A single view of the customer, powered by AI and ML, can help identify fraud, personalize recommendations, and contribute to outstanding customer care encounters.
With the advent of omnichannel, leveraging customer data has become paramount. In a behemoth such as Walmart, each customer’s identity exists as a silo rather than a single customer from the company perspective. Handling customer data for privacy, regulations, and deprecation becomes challenging with every new ID introduced in the system. A streaming ML platform that seamlessly combines data belonging to the same customer on a single box and runs ML models, which use this data as features, leads to a single view of a customer. Brar discusses the platform (built on Kafka ecosystem) and its important aspects.
Navinder Pal Singh Brar, Staff Engineer, Walmart Global Tech
Wednesday, May 18: 2:00 p.m. - 2:45 p.m.
As the world becomes increasingly data-driven, AI/ML algorithms are being incorporated in most business applications.
Historically, data in AI architectures was moved to a central location to perform both model training and inference. This centralized approach is becoming untenable due to cost, performance, and privacy reasons.

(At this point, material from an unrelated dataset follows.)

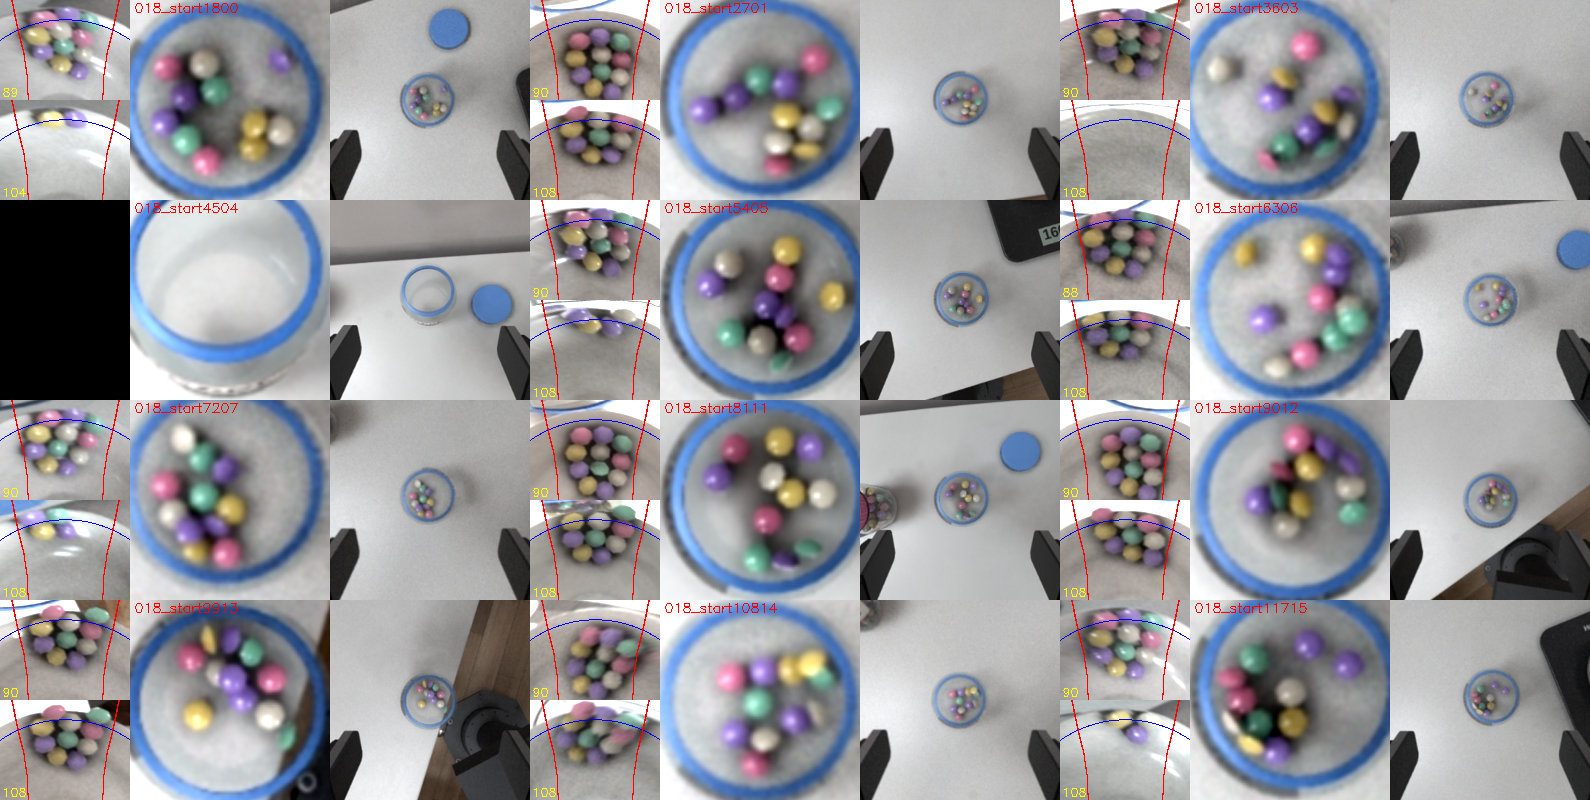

In this talk, Kaladhar shares his thoughts on next-generation distributed AI architectures and presents the concepts of “AI Marketplaces” and “Federated AI” to demonstrate how these concepts are an integral part of distributed AI architectures.
Kaladhar Voruganti, Senior Fellow, Technology & Architecture, Office of the CTO, Equinix
Wednesday, May 18: 3:00 p.m. - 3:45 p.m.
Putting AI to work to improve healthcare requires having technology and infrastructure coupled with the right people.
Healthcare innovators are innovators are prioritizing AI and operationalizing it for better performance, better outcomes, and better patient experience. But getting into predictive and prescriptive analytics takes many of them out of their comfort zones. Yet with every opportunity for improvement, there is a risk that organizations won’t have what it takes to successfully develop, implement, or operationalize AI. Having the technology and infrastructure for AI is not enough. Having the right people—with the technical capability and healthcare expertise—is enormously important. In this talk, Mehrotra and Fernando provide insight into strategies and plans to attract and retain the talent needed to unlock the potential of AI.